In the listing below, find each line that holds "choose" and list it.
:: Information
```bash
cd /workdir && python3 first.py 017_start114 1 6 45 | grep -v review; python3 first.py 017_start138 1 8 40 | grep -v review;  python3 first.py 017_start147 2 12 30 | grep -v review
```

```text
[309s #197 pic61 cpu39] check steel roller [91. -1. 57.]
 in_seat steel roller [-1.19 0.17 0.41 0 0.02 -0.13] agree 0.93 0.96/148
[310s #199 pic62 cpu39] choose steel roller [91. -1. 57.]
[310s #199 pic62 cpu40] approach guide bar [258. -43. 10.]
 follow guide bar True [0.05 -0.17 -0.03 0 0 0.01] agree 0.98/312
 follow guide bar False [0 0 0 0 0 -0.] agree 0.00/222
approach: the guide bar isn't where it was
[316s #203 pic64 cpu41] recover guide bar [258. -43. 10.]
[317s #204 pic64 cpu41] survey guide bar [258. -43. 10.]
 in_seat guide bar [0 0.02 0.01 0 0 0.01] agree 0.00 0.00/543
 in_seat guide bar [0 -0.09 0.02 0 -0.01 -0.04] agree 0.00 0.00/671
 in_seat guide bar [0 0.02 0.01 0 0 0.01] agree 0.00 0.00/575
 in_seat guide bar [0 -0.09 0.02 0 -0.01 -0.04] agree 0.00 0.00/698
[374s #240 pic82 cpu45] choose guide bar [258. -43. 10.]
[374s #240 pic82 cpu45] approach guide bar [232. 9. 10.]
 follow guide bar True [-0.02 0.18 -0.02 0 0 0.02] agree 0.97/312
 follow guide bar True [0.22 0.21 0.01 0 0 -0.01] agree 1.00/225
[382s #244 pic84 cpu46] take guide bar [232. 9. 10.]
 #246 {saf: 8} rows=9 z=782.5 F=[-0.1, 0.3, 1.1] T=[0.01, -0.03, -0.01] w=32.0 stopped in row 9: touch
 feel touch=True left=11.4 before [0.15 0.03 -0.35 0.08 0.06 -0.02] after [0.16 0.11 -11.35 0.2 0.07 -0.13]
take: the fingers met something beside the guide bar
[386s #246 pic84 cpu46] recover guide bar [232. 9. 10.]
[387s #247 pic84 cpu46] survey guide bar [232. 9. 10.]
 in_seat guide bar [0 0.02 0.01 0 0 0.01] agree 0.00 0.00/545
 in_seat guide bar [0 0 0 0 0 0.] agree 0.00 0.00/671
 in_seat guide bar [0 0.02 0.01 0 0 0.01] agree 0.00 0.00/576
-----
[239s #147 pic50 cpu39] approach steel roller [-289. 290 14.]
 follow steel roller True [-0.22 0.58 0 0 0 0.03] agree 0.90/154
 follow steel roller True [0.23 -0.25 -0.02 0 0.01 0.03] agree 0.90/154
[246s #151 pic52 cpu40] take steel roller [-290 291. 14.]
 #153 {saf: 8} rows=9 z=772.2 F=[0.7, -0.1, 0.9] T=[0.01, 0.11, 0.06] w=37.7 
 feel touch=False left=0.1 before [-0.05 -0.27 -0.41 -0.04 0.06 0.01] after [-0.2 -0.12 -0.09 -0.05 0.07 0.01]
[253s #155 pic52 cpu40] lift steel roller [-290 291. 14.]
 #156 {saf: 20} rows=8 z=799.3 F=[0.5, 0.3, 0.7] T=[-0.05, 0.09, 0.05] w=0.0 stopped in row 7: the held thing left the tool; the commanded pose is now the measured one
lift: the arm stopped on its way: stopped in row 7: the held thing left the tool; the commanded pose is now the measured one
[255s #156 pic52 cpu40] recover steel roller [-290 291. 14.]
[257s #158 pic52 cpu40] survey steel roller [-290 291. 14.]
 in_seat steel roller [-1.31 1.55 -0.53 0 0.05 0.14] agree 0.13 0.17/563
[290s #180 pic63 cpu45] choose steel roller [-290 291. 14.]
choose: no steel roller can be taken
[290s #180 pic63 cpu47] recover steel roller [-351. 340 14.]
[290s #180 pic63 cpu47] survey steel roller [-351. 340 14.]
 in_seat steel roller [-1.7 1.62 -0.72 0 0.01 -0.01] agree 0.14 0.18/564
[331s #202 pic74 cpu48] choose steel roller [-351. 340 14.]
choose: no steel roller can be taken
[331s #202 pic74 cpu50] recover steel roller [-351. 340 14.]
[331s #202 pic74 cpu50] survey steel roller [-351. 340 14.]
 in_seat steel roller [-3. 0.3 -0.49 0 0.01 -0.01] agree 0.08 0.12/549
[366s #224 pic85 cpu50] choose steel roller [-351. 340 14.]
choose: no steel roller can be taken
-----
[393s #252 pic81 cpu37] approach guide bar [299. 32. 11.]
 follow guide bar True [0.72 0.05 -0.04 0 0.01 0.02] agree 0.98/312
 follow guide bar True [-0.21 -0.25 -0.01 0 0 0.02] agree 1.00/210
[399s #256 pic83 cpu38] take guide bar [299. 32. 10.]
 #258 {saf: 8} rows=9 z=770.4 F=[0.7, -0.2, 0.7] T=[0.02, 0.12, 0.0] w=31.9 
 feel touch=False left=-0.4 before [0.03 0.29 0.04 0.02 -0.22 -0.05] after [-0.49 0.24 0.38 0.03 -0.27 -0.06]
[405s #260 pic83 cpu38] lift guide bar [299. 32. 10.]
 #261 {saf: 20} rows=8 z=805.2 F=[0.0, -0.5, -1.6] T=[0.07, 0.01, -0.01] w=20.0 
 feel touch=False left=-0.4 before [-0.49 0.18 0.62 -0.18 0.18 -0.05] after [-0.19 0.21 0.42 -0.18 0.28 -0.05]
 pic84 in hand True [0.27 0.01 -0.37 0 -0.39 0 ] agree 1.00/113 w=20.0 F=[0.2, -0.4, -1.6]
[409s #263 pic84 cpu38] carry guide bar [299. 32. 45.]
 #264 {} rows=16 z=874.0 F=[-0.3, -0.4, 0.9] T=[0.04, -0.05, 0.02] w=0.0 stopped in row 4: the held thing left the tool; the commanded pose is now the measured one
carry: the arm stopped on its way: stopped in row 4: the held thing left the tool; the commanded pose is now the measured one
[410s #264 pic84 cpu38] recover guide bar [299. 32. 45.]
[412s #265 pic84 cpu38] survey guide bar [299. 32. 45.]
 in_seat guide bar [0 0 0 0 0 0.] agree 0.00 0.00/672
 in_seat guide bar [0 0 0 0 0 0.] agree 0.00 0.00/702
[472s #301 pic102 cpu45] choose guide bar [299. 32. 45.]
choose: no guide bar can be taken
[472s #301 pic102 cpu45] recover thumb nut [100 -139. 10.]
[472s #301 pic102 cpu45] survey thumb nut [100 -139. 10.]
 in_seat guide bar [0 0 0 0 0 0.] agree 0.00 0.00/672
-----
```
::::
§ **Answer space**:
[310s #199 pic62 cpu39] choose steel roller [91. -1. 57.]
[374s #240 pic82 cpu45] choose guide bar [258. -43. 10.]
[290s #180 pic63 cpu45] choose steel roller [-290 291. 14.]
choose: no steel roller can be taken
[331s #202 pic74 cpu48] choose steel roller [-351. 340 14.]
choose: no steel roller can be taken
[366s #224 pic85 cpu50] choose steel roller [-351. 340 14.]
choose: no steel roller can be taken
[472s #301 pic102 cpu45] choose guide bar [299. 32. 45.]
choose: no guide bar can be taken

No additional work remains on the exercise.